Control of the injection sequence, relative to the timing and volume of the
fuel injected into the engine cylinder or equivalent structure, is often
accomplished with an electronically actuated control valve. The actuation
of the control valve is achieved by means well known in the art,
especially including a control solenoid, which is typically situated
parallel to the central axis of the injector body due to space limitations
existing in the valve train assembly. Passages are machined within the
injector body to allow the transportation of fuel at the rail fuel
pressure of 150 psi between the control valve operable by the control
valve solenoid and the timing plunger chamber during the metering stroke,
and allow preinjection backflow to occur during the injection stroke. By
selectively opening and closing the control valve via the control
solenoid, the amount of fuel flowing through the passages into the
injector can be directly or indirectly metered. Due to the often
complicated passage formations necessary to allow fuel transportation
between the two parallel axis of the control solenoid and the injector
body, it is typically necessary to perform drilling and machining
operations in the formation of the passages which require access orifices
and channels through the exterior surface of the injector body, which are
subsequently sealed with high pressure plugs.
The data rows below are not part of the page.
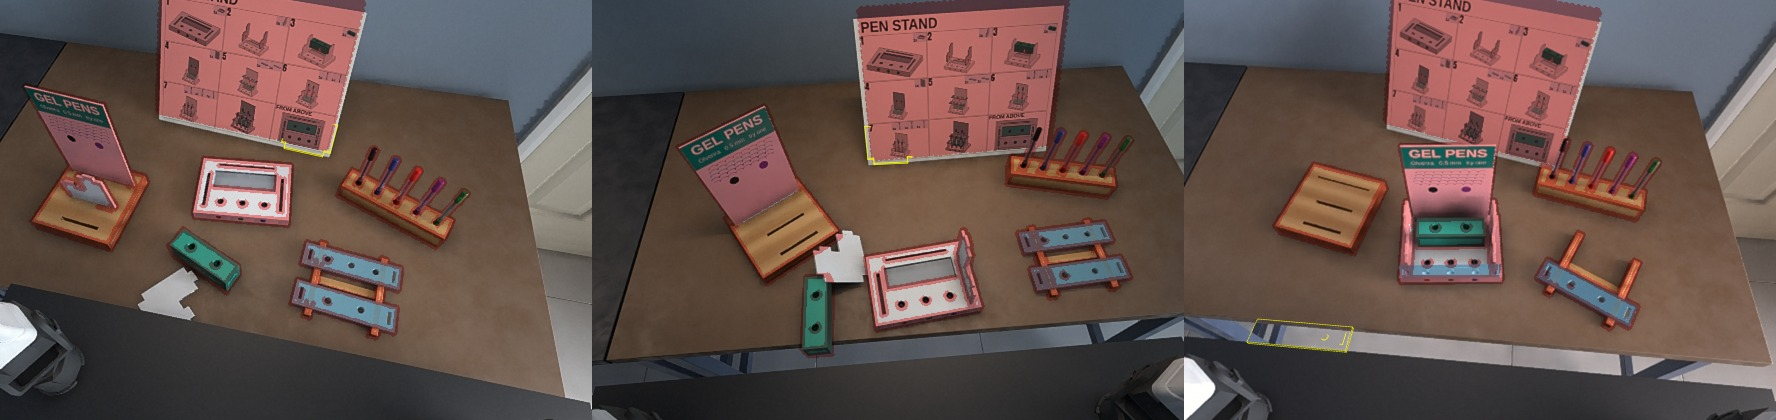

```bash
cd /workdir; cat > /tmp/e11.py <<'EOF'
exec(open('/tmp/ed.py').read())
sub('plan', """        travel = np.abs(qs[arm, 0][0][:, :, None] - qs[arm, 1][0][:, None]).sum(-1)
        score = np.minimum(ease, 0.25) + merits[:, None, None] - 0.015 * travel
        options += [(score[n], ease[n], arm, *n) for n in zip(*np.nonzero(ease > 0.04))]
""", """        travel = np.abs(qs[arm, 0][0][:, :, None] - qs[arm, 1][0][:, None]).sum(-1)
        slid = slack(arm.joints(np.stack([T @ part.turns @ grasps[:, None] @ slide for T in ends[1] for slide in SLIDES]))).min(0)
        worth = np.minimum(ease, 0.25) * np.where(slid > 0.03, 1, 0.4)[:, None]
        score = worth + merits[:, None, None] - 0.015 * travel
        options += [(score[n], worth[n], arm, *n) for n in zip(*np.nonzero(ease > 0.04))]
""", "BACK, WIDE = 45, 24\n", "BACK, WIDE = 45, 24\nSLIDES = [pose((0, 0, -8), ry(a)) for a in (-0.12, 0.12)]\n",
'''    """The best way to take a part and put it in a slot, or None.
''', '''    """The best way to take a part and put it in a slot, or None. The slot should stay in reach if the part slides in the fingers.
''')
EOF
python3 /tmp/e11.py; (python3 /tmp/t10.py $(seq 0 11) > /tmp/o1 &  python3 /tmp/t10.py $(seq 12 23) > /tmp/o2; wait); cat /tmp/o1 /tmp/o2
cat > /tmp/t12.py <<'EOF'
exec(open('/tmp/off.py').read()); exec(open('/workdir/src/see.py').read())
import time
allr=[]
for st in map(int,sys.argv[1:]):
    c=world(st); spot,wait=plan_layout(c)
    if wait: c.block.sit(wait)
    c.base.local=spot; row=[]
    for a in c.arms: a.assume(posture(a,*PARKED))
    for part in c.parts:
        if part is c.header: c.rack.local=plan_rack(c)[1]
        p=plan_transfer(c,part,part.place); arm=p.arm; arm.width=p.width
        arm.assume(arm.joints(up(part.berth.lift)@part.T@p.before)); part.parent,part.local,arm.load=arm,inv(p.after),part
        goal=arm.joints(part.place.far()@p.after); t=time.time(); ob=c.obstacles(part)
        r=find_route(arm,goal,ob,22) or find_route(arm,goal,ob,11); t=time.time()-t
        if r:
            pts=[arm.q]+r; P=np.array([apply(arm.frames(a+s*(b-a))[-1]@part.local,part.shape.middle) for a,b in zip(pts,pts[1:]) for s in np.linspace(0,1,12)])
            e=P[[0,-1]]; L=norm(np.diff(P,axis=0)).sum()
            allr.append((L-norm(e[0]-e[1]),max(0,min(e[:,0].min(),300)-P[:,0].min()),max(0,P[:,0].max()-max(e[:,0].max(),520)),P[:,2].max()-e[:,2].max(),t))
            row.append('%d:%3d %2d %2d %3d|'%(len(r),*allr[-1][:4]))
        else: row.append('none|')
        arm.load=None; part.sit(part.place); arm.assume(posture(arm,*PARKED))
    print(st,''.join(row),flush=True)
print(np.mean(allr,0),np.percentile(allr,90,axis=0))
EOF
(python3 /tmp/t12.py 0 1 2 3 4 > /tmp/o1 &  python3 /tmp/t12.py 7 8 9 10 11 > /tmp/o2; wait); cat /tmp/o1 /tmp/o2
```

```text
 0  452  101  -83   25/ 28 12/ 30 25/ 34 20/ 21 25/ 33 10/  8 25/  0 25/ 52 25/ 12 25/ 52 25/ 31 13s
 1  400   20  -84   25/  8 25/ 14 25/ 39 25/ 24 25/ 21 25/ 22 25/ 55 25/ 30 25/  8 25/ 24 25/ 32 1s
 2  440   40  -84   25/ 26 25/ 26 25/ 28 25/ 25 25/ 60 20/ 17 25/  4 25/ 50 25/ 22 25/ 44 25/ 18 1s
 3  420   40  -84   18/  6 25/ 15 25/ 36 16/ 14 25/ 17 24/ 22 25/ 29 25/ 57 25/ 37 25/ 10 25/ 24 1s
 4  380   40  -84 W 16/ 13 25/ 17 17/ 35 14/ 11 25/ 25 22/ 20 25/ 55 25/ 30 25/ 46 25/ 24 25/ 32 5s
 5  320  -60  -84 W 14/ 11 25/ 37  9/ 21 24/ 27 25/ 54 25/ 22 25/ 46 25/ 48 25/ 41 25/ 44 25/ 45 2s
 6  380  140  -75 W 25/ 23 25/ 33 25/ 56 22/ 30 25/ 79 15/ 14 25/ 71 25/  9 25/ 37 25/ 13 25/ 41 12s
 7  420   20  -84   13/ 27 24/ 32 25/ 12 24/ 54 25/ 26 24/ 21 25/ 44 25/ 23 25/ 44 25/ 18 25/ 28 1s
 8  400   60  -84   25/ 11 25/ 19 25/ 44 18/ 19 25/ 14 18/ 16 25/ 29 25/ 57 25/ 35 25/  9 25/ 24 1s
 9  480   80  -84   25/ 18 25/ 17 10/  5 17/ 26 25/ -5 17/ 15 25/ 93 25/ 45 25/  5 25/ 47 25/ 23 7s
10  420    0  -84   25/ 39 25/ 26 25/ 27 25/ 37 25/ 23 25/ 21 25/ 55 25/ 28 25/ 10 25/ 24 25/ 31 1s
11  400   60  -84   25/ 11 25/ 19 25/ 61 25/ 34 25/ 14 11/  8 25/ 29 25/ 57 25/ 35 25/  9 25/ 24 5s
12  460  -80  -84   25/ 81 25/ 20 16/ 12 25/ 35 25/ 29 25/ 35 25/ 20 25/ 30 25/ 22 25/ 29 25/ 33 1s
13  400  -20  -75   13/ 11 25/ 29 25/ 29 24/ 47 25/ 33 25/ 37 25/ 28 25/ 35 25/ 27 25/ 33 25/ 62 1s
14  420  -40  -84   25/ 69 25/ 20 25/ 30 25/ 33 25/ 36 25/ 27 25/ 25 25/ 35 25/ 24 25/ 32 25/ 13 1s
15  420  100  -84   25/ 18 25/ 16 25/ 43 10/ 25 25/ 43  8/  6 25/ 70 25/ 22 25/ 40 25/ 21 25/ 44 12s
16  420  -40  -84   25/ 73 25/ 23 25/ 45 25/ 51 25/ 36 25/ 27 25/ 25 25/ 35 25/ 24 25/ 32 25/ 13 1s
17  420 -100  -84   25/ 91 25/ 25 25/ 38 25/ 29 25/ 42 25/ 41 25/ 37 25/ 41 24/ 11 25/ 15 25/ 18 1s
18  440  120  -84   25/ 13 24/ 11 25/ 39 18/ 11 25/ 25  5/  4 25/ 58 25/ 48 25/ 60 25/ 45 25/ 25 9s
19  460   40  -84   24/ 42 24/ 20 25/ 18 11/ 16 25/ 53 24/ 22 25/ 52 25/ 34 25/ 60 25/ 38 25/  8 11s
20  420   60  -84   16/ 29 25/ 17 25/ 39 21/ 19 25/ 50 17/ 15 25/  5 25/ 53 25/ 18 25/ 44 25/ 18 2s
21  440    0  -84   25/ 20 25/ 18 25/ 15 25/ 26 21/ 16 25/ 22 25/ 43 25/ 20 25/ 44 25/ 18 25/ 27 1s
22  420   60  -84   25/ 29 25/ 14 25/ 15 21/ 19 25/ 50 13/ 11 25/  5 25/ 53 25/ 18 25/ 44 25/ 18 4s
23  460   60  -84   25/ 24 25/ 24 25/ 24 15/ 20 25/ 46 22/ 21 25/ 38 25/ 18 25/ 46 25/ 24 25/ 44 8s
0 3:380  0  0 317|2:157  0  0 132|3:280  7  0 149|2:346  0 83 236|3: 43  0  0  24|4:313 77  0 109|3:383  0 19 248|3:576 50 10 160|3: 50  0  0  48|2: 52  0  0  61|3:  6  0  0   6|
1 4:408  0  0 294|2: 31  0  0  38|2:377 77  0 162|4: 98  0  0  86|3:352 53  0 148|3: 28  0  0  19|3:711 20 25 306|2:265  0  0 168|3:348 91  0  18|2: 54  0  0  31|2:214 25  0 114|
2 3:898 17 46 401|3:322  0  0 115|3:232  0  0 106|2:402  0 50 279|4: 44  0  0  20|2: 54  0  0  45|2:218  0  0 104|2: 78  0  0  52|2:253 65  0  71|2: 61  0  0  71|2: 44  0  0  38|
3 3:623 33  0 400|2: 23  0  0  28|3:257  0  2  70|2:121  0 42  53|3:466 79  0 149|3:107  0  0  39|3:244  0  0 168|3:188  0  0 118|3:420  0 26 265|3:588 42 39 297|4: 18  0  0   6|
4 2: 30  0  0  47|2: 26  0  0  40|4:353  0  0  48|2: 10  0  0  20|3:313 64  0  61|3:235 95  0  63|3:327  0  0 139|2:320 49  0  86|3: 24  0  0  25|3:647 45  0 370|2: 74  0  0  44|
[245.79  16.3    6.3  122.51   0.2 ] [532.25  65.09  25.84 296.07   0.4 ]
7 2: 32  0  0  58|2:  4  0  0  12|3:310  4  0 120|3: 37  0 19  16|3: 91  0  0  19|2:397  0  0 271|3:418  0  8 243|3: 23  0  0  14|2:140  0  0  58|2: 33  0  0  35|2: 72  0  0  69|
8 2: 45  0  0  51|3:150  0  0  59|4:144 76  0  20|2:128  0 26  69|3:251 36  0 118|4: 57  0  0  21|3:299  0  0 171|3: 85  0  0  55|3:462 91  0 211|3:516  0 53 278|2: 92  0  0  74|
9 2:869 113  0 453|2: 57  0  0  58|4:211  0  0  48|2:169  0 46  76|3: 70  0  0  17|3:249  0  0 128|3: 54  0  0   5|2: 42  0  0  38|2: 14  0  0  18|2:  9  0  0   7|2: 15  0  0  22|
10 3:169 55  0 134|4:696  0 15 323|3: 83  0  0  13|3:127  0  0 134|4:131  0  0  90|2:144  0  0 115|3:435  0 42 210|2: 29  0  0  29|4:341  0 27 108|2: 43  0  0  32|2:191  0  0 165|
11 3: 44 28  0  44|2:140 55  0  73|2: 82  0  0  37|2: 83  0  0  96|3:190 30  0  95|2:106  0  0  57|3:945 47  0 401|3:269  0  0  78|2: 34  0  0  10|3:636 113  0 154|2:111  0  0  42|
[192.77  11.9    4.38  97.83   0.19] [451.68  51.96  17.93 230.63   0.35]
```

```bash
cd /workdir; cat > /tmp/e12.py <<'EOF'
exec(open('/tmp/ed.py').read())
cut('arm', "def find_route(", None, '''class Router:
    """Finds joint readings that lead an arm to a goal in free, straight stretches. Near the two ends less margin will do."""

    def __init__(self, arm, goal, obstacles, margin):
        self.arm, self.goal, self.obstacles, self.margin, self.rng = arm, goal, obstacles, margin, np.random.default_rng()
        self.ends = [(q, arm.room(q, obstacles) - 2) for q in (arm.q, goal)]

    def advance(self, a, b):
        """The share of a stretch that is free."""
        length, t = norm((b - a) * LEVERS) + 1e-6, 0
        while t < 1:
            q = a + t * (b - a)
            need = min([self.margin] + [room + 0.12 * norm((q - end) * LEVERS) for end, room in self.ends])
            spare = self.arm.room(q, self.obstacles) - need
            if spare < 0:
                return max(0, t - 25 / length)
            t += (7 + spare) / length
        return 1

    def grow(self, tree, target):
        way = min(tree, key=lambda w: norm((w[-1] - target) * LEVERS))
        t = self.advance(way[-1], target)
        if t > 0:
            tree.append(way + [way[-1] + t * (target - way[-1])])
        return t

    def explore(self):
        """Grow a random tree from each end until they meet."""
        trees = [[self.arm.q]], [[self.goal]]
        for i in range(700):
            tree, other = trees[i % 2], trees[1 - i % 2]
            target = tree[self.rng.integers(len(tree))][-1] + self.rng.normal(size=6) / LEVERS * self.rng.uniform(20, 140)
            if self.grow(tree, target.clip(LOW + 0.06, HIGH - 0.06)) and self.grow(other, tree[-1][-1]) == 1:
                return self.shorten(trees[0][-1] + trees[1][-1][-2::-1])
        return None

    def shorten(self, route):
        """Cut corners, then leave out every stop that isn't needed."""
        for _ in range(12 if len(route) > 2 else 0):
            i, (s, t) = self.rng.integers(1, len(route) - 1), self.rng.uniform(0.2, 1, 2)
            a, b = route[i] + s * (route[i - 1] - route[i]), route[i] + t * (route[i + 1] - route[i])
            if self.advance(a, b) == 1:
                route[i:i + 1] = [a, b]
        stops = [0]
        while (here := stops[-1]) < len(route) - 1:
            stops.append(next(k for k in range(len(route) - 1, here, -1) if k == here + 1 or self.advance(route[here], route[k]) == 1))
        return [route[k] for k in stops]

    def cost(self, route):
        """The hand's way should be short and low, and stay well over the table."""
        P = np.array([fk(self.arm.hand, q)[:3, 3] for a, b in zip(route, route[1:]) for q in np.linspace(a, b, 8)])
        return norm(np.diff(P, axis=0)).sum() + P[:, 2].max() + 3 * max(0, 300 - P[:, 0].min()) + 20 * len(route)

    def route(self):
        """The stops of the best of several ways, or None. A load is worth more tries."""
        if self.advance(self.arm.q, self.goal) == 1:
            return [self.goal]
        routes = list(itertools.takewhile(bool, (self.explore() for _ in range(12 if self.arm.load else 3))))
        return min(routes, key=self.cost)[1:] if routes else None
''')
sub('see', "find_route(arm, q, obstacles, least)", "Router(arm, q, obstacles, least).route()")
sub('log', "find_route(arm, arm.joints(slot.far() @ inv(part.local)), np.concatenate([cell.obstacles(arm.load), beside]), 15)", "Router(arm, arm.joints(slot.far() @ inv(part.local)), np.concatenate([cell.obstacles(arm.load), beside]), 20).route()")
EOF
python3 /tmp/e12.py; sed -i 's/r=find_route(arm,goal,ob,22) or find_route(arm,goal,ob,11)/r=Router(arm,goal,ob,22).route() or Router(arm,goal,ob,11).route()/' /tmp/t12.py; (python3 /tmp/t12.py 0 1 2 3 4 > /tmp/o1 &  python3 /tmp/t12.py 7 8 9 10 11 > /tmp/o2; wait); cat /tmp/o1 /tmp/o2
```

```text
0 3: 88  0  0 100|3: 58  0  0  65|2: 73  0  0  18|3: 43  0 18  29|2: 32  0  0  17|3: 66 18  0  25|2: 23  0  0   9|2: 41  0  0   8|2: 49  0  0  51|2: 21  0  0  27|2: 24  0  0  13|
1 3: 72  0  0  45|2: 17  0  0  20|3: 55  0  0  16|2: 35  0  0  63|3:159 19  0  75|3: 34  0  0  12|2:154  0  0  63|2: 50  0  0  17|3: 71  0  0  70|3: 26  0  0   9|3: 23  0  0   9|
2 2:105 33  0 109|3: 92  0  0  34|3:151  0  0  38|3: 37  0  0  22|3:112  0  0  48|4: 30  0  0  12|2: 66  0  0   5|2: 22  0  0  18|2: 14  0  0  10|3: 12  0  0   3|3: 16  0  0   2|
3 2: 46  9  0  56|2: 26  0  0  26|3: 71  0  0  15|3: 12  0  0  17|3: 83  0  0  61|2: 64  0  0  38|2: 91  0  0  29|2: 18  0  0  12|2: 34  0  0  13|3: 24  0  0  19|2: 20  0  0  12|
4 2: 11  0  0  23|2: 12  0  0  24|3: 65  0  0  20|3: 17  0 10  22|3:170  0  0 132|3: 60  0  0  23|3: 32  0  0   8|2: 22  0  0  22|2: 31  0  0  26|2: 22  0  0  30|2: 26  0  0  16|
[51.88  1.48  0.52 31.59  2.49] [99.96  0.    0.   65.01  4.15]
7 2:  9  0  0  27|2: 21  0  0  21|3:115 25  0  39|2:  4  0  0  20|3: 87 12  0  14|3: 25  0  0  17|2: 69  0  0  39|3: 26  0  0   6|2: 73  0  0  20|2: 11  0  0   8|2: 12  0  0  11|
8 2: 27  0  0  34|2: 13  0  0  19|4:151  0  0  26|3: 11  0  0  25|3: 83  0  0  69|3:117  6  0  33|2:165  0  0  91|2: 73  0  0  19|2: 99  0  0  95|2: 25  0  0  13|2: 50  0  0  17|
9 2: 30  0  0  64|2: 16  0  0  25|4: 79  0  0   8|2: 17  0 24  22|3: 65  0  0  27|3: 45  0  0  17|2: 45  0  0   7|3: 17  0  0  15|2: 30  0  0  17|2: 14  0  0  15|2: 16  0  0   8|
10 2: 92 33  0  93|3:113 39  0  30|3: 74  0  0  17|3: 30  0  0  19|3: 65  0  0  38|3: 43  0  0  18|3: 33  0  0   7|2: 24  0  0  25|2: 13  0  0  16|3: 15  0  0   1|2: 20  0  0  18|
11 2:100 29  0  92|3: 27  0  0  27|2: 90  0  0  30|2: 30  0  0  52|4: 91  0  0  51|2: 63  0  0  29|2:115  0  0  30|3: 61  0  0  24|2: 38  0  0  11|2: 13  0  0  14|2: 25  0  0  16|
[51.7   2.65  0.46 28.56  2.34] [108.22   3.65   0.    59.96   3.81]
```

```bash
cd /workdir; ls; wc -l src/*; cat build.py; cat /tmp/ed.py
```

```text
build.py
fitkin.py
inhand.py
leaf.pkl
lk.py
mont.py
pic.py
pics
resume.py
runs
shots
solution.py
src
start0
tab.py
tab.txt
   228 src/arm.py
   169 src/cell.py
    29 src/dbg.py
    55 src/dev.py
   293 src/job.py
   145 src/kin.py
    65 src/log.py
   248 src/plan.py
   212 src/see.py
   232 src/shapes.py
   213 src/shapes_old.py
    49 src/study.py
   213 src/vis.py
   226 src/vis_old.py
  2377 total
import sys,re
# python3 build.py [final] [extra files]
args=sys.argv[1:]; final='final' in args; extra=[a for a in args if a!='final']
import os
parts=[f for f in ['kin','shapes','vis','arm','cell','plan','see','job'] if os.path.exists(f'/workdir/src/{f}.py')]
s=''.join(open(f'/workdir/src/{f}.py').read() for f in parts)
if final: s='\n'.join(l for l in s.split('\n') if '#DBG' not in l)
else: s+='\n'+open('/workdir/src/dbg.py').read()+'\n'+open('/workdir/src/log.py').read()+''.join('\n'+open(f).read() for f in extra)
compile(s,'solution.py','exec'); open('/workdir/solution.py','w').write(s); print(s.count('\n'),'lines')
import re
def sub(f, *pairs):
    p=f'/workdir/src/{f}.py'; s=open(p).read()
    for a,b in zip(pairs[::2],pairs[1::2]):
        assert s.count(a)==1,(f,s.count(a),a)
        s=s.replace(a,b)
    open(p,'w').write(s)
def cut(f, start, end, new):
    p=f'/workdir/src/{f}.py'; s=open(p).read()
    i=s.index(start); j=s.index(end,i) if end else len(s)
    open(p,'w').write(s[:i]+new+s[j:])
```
Further, in some injector configurations, the amount of fuel to be injected
is established by using a timing plunger chamber in series with the axial
motion of the injector link, coupling member, timing plunger, metering
plunger and metering plunger chamber. The timing plunger chamber is
located between the timing plunger and the metering plunger. The timing
plunger chamber controls admitting fuel at 150 psi and thus the upward
motion of the metering plunger by balancing the fluid pressure acting on
both axial ends of the metering plunger. As the injection stroke
progresses, pressurization of the timing plunger chamber is avoided by
allowing the fuel contained therein to flow back through the control valve
passage and control valve. Thus, the control solenoid can be used to
control preinjection back flow from the timing plunger chamber back
through the injector body passages and the control valve to the fuel rail.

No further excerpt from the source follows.